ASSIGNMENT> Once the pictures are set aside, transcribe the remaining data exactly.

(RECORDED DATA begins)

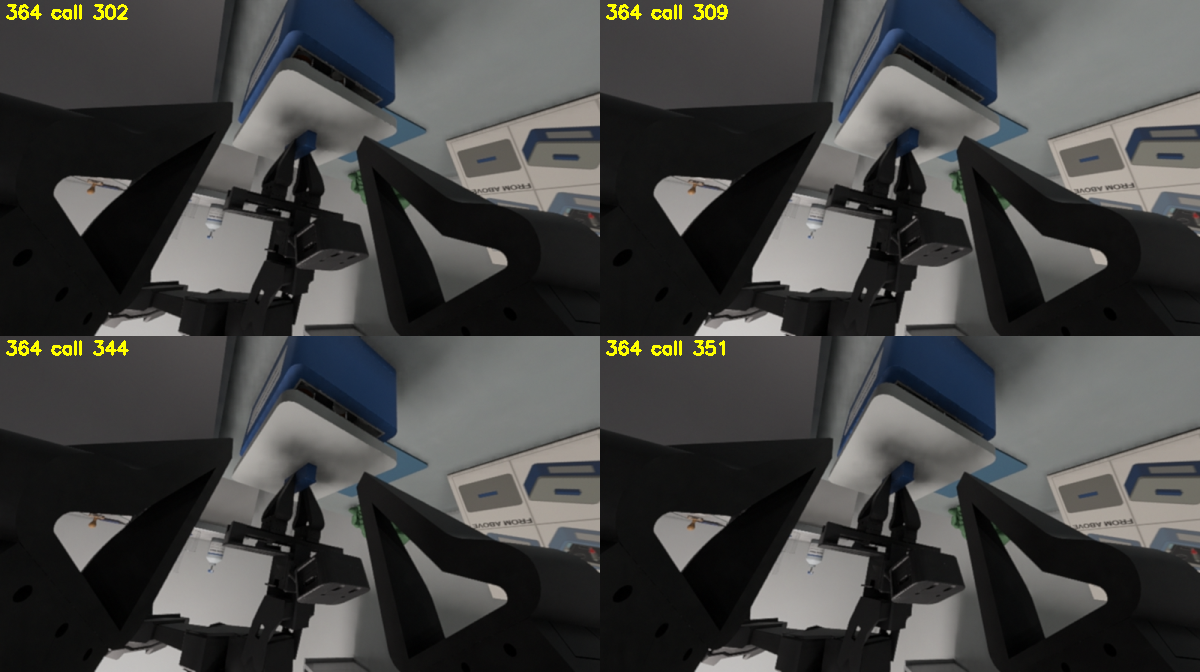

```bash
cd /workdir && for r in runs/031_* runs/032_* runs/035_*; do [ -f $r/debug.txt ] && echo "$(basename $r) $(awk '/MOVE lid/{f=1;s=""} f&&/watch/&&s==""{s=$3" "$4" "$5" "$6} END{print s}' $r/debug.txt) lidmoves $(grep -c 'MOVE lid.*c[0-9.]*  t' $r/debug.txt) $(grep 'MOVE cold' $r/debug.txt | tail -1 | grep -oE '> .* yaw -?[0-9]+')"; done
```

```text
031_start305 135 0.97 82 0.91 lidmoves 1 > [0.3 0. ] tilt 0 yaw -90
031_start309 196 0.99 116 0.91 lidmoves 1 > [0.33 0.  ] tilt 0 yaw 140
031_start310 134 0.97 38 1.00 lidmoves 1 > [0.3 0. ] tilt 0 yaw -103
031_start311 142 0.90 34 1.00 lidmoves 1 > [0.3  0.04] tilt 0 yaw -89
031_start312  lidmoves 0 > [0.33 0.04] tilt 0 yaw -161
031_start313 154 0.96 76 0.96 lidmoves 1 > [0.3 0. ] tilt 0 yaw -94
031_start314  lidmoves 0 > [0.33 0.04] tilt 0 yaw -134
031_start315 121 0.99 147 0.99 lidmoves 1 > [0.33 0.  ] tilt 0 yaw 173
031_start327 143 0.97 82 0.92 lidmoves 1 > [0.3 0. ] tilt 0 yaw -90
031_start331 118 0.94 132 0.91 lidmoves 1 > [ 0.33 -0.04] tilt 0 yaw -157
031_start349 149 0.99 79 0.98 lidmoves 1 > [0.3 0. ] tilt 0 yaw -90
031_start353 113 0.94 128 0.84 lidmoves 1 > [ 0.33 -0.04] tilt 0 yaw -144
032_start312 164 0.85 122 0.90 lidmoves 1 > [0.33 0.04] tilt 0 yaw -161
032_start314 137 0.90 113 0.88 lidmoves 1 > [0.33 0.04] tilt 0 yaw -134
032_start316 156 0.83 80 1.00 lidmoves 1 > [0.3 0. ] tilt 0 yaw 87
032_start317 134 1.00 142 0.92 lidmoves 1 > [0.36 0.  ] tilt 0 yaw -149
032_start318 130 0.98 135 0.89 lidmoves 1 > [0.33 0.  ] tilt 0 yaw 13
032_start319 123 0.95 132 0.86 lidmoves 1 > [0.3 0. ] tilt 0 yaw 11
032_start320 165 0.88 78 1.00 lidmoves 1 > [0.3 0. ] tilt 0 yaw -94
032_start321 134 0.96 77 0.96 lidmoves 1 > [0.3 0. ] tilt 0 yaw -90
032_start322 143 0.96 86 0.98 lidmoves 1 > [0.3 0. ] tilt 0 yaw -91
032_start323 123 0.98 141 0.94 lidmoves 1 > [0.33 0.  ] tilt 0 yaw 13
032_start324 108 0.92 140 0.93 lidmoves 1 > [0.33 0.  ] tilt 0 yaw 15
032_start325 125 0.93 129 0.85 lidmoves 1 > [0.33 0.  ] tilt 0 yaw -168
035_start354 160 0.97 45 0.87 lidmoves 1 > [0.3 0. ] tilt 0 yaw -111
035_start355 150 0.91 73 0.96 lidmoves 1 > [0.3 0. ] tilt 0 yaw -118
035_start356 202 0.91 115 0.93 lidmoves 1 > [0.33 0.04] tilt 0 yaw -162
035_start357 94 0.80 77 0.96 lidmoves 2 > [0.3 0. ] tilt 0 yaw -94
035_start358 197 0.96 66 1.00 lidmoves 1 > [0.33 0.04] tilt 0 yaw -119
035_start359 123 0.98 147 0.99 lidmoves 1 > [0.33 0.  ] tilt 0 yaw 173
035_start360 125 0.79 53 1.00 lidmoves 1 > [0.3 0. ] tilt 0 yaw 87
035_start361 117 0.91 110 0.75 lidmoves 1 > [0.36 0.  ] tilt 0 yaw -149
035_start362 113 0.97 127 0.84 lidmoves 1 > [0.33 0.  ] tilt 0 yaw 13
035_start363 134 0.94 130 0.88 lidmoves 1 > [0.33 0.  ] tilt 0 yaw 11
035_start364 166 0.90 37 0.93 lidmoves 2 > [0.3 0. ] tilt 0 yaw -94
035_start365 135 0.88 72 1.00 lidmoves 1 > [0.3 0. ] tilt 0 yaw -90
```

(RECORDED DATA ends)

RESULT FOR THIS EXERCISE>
```bash
cd /workdir && for r in runs/031_* runs/032_* runs/035_*; do [ -f $r/debug.txt ] && echo "$(basename $r) $(awk '/MOVE lid/{f=1;s=""} f&&/watch/&&s==""{s=$3" "$4" "$5" "$6} END{print s}' $r/debug.txt) lidmoves $(grep -c 'MOVE lid.*c[0-9.]*  t' $r/debug.txt) $(grep 'MOVE cold' $r/debug.txt | tail -1 | grep -oE '> .* yaw -?[0-9]+')"; done
```

```text
031_start305 135 0.97 82 0.91 lidmoves 1 > [0.3 0. ] tilt 0 yaw -90
031_start309 196 0.99 116 0.91 lidmoves 1 > [0.33 0.  ] tilt 0 yaw 140
031_start310 134 0.97 38 1.00 lidmoves 1 > [0.3 0. ] tilt 0 yaw -103
031_start311 142 0.90 34 1.00 lidmoves 1 > [0.3  0.04] tilt 0 yaw -89
031_start312  lidmoves 0 > [0.33 0.04] tilt 0 yaw -161
031_start313 154 0.96 76 0.96 lidmoves 1 > [0.3 0. ] tilt 0 yaw -94
031_start314  lidmoves 0 > [0.33 0.04] tilt 0 yaw -134
031_start315 121 0.99 147 0.99 lidmoves 1 > [0.33 0.  ] tilt 0 yaw 173
031_start327 143 0.97 82 0.92 lidmoves 1 > [0.3 0. ] tilt 0 yaw -90
031_start331 118 0.94 132 0.91 lidmoves 1 > [ 0.33 -0.04] tilt 0 yaw -157
031_start349 149 0.99 79 0.98 lidmoves 1 > [0.3 0. ] tilt 0 yaw -90
031_start353 113 0.94 128 0.84 lidmoves 1 > [ 0.33 -0.04] tilt 0 yaw -144
032_start312 164 0.85 122 0.90 lidmoves 1 > [0.33 0.04] tilt 0 yaw -161
032_start314 137 0.90 113 0.88 lidmoves 1 > [0.33 0.04] tilt 0 yaw -134
032_start316 156 0.83 80 1.00 lidmoves 1 > [0.3 0. ] tilt 0 yaw 87
032_start317 134 1.00 142 0.92 lidmoves 1 > [0.36 0.  ] tilt 0 yaw -149
032_start318 130 0.98 135 0.89 lidmoves 1 > [0.33 0.  ] tilt 0 yaw 13
032_start319 123 0.95 132 0.86 lidmoves 1 > [0.3 0. ] tilt 0 yaw 11
032_start320 165 0.88 78 1.00 lidmoves 1 > [0.3 0. ] tilt 0 yaw -94
032_start321 134 0.96 77 0.96 lidmoves 1 > [0.3 0. ] tilt 0 yaw -90
032_start322 143 0.96 86 0.98 lidmoves 1 > [0.3 0. ] tilt 0 yaw -91
032_start323 123 0.98 141 0.94 lidmoves 1 > [0.33 0.  ] tilt 0 yaw 13
032_start324 108 0.92 140 0.93 lidmoves 1 > [0.33 0.  ] tilt 0 yaw 15
032_start325 125 0.93 129 0.85 lidmoves 1 > [0.33 0.  ] tilt 0 yaw -168
035_start354 160 0.97 45 0.87 lidmoves 1 > [0.3 0. ] tilt 0 yaw -111
035_start355 150 0.91 73 0.96 lidmoves 1 > [0.3 0. ] tilt 0 yaw -118
035_start356 202 0.91 115 0.93 lidmoves 1 > [0.33 0.04] tilt 0 yaw -162
035_start357 94 0.80 77 0.96 lidmoves 2 > [0.3 0. ] tilt 0 yaw -94
035_start358 197 0.96 66 1.00 lidmoves 1 > [0.33 0.04] tilt 0 yaw -119
035_start359 123 0.98 147 0.99 lidmoves 1 > [0.33 0.  ] tilt 0 yaw 173
035_start360 125 0.79 53 1.00 lidmoves 1 > [0.3 0. ] tilt 0 yaw 87
035_start361 117 0.91 110 0.75 lidmoves 1 > [0.36 0.  ] tilt 0 yaw -149
035_start362 113 0.97 127 0.84 lidmoves 1 > [0.33 0.  ] tilt 0 yaw 13
035_start363 134 0.94 130 0.88 lidmoves 1 > [0.33 0.  ] tilt 0 yaw 11
035_start364 166 0.90 37 0.93 lidmoves 2 > [0.3 0. ] tilt 0 yaw -94
035_start365 135 0.88 72 1.00 lidmoves 1 > [0.3 0. ] tilt 0 yaw -90
```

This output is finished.